Reches Lavan, or White Ridge, west of Jerusalem. (Dov Greenblat, Society for the Protection of Nature in Israel)

Agriculture Minister Alon Schuster reiterated Thursday that he would not approve the uprooting of 11,000 trees to build the neighborhood. It remains unclear whether this will enable him to stop the entire project from going ahead.

While allowing the plans to go forward, the appeals subcommittee of the National Planning Council ordered that towers designed for a commercial area just outside Moshav Ora be reduced to a maximum of 15 stories.

It rejected claims that the project will damage area springs.

Plans call for the construction of 5,250 residential units, in buildings of five to 12 stories high, along with 300 hotel rooms and commercial space, on the ridge. Planners are also already at work on a four-lane highway that will cut through the area, forming part of a western ring road.

Some 15,000 have signed a petition against the project.

Reches Lavan, or White Ridge, east of Jerusalem. (Dov Greenblat, Society for the Protection of Nature in Israel)

Many attempts to build out into the western Judean Hills have risen and fallen over the years.

This time, the push for increased building in the city is coming from the government, or more precisely, from the Committee for Preferred Housing Sites, set up in 2014 to fast-track planning and cut red tape.

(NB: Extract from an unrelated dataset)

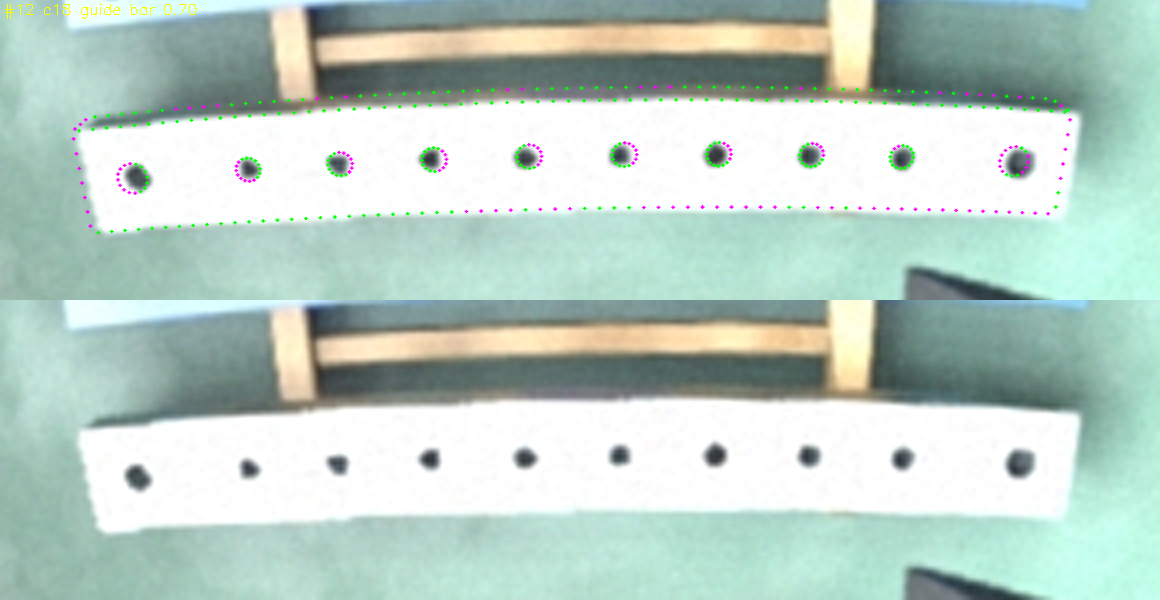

Israel’s population is set to double in 30 years in a dot of a country, just a little bigger than New Jersey in the US or Wales in the UK, that already has one of the highest population densities in the West and a rapidly depleting supply of available land for housing.

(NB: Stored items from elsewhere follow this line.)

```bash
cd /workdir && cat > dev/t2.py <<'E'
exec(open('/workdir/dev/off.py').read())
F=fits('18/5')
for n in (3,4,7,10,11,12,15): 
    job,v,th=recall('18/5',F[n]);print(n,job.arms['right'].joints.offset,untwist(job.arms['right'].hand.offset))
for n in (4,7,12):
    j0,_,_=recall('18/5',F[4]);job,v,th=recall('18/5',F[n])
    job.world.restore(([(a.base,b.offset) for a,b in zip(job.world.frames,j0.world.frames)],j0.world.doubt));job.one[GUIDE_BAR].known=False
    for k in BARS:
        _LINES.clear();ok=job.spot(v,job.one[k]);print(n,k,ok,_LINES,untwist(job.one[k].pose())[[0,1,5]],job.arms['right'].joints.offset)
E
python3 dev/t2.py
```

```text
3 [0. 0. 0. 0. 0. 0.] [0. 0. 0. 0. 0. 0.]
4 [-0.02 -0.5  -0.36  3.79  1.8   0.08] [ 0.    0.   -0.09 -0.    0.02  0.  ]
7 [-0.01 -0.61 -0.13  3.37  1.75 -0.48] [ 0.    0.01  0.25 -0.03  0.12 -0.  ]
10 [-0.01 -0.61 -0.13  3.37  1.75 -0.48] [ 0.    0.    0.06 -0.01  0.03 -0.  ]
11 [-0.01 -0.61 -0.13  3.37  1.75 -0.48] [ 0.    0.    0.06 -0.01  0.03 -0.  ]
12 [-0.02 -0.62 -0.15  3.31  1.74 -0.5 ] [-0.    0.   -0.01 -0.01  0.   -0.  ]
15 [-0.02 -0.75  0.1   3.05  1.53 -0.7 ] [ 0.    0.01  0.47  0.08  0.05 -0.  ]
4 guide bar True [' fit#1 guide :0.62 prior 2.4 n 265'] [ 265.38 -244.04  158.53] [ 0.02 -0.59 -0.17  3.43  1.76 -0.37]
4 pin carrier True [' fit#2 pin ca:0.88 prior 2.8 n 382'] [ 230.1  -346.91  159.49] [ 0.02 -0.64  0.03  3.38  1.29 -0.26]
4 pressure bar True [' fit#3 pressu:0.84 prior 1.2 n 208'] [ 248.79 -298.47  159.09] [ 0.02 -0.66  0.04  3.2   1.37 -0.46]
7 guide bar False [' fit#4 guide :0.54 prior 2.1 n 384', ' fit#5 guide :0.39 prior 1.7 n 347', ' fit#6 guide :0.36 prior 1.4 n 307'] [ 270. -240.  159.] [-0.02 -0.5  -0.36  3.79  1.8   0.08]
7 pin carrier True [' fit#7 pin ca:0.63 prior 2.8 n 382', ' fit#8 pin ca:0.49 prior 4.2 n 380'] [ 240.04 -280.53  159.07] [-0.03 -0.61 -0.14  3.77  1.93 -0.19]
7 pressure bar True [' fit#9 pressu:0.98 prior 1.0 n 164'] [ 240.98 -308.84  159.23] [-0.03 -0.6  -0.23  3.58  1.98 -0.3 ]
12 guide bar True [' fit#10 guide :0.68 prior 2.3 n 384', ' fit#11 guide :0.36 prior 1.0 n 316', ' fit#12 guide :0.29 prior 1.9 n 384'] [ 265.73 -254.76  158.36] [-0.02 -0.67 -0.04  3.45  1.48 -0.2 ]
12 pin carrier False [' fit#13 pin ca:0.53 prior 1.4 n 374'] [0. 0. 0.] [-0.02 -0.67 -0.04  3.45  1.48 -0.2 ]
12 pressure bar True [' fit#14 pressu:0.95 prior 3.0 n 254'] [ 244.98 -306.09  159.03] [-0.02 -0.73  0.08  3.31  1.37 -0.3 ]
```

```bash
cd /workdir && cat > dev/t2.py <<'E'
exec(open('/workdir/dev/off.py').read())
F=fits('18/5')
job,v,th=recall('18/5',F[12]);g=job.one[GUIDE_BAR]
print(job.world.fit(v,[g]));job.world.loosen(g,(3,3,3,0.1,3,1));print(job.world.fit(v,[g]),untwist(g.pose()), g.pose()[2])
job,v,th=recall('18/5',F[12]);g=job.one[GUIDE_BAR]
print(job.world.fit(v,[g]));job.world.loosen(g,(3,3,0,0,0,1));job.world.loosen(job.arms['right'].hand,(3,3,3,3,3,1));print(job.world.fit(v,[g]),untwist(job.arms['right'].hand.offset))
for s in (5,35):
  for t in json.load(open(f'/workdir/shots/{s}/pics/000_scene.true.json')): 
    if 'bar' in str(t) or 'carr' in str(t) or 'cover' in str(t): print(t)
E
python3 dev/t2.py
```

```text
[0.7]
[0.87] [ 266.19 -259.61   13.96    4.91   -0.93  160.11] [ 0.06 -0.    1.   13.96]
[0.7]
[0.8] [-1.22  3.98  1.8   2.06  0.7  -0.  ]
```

In a top-down fashion, the Committee for Preferred Housing Sites has approved the construction of 1.5 million housing units countrywide by 2040, 297,000 of them in the Jerusalem District.

The Jerusalem district office of the Society for the Preservation of Nature in Israel (SPNI) has researched 4,000 plans and determined that this goal can be met without digging up the local countryside.

A Google Earth screenshot of the Jerusalem Hills west of Jerusalem. Reches Lavan is marked in red.

The problem is that replacing slums in inner-city areas with new building offers limited profit — and because the government has so far not been willing to incentivize developers financially (in the form of grants, subsidies or tax reliefs), it is offering instead what it calls “complementary land” on which such developers can make more money.

The compensatory land idea allows the state to sell to one or more developers land that it owns within the boundaries of a particular local authority. The developers buy the land in the knowledge that the council has committed to building a certain number of apartments.

The deal, usually for several high-rise buildings, is attractive to the building companies because of the profits to be made from the sale of so many units. The local council benefits because the government transfers to it some of the earnings from the sale of the land to allow for the creation of new infrastructure. It is presented as a win-win.

Around half of the plots on Reches Lavan have been earmarked for compensatory land, some of them to encourage developers to carry out renewal in the notoriously run-down Nurit and Stern streets of Ir Ganim near Kiryat Hayovel. The other half, Amnon (Ami) Arbel, deputy director of the city’s planning department, told a Knesset committee in June, will provide housing for which there is no space in the city.

Old apartment buildings in the poor neighborhood of Ir Ganim in southwest Jerusalem, February 27, 2017. (Lior Mizrahi/Flash90)

In its Thursday judgement, the appeals subcommittee called on the authorities to ensure that the calculation for the amount of compensatory land needed is up to date.

SPNI, which wants the entire area of the springs to be declared a nature reserve, responded to Thursday’s decision by quoting the words of the appeals subcommittee chairperson Shimrit Golan, who wrote in Thursday’s decision that “There is no dispute that development and construction on Reches Lavan has a very high environmental cost.”

Said the SPNI, “We believe that there is nothing to add, beyond that.